In summary, the present invention exhibits the following excellent effects.

(1) The solidified package of radioactive waste liquid can be transported from the transfer room to the storage room while being shielded from radiation, improving safety.

(2) The sealing member can disperse and reduce or prevent the concentrated load of the transfer cart and transfer chamber on the floor surface, simplifying the structure of the floor surface on which the transfer cart runs and improving durability. Can be done.

(3) If the transfer cart is used as a floor-running lane, there is no risk of the cask, which is the transfer chamber, falling or shaking, which increases safety and improves cargo handling efficiency.
It is possible to achieve the second goal.

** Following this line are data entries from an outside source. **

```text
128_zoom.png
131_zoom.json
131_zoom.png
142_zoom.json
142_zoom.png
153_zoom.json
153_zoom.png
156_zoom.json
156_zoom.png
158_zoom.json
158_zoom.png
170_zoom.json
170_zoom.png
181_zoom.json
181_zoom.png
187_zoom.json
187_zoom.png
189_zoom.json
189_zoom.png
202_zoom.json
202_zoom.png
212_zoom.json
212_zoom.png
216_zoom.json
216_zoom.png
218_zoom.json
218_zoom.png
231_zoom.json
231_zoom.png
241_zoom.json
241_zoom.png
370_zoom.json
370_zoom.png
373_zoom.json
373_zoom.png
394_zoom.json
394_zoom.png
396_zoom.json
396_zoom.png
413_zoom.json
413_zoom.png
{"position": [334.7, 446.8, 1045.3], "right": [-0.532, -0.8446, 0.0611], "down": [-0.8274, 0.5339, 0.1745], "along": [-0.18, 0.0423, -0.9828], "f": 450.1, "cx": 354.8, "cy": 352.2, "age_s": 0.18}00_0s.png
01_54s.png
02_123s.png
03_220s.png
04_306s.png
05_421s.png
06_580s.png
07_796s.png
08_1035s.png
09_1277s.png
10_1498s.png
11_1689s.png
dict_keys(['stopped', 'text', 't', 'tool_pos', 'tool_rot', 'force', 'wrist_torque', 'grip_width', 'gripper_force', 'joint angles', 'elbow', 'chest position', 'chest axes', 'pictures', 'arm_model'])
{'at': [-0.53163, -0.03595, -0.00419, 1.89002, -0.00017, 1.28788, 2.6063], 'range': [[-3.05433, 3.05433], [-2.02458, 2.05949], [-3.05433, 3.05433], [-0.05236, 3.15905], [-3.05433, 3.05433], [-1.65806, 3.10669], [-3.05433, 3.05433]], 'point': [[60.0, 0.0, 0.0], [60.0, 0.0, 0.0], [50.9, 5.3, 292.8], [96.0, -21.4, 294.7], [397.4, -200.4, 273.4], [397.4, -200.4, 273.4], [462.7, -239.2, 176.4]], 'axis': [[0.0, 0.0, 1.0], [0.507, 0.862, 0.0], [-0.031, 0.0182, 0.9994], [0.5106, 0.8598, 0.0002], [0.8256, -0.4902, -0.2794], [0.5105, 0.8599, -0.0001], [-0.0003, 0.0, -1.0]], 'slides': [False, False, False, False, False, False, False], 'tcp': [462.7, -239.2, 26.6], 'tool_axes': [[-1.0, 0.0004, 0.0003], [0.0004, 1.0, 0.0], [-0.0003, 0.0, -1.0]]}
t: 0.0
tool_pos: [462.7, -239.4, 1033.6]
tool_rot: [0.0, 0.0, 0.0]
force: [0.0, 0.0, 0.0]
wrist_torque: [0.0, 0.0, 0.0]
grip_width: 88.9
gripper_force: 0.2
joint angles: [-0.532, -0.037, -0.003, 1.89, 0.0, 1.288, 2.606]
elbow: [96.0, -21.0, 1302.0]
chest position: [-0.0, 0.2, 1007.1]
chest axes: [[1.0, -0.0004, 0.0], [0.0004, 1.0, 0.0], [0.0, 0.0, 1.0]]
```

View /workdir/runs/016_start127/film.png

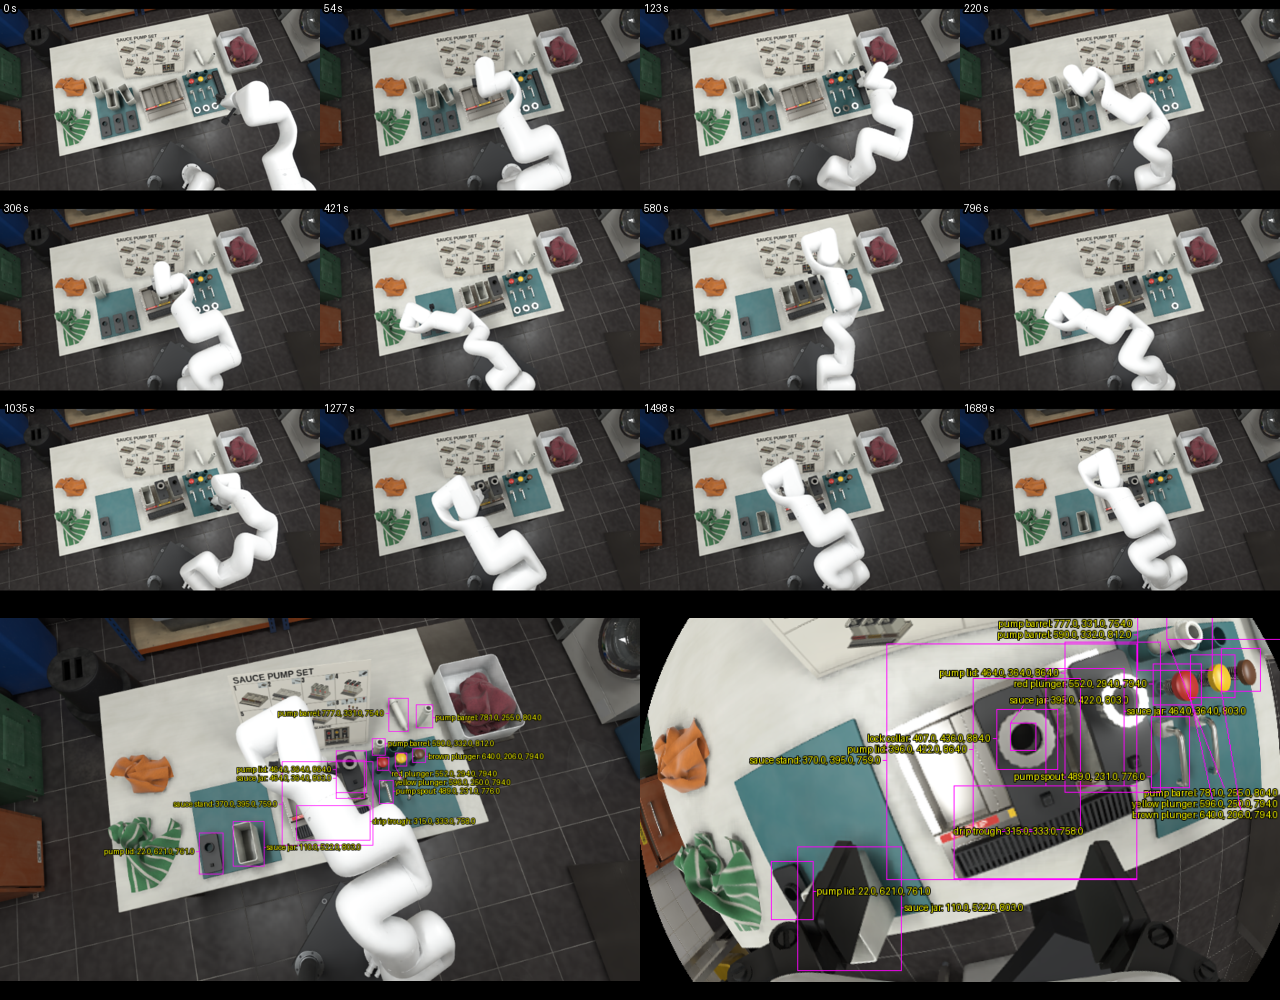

[Brief explanation of drawings]

Fig. J1 and Fig. 2 are side views showing conventionally considered methods as a conveying means, Fig. 3 is a schematic sectional view of the entire device showing an embodiment of the present invention, and Fig. 4 is a floor surface of the transfer cart. 5 is a sectional view taken along the line A-A in FIG. 4, FIG. 6 is a side view of the grip, FIG. A cross-sectional view taken along the line B--B in FIG. 9 is a cross-sectional view for explaining the operation of the present invention. In the figure, 1 is a transfer room, 2 is a solidification package, 4 is a storage room,
7 is a lane for running on the floor as a transfer cart; 8 is an exit; 9 is an entrance; 11 is an opening/closing lid; 14 is a cask that is a transfer chamber; 3
7 is a sealing member. Patent Applicant: Nobuo Kinutani, Patent Attorney, Ishikawajima-Harima Heavy Industries Co., Ltd.

Claims (1)

[Claims] The radioactive waste liquid treatment system receives a solidified package in which the waste liquid is packaged as a vitrified substance, and there is a transfer chamber with an exit at the top for transporting the solidified package. It has an inlet for carrying in the solidified packages carried out from the outlet, and stores assimilation packages in series in the direction of gravity below each of these inlets, and stores the carried in solidified packages while cooling them. a storage room, an opening/closing lid provided at the carry-out port and the carry-in port to open and close them, a transfer trolley that is movable above the carry-in port and the carry-in port, and a cover provided on the transfer trolley to insulate radiation. a transfer chamber which is shielded as much as possible and is used to carry in solidified packages from the transfer chamber and carry them out to the storage room; What is claimed is: 1. A transport and storage device for radioactive waste liquid solidification packages, characterized by comprising a sealing member interposed between the radioactive waste liquid solidification packages.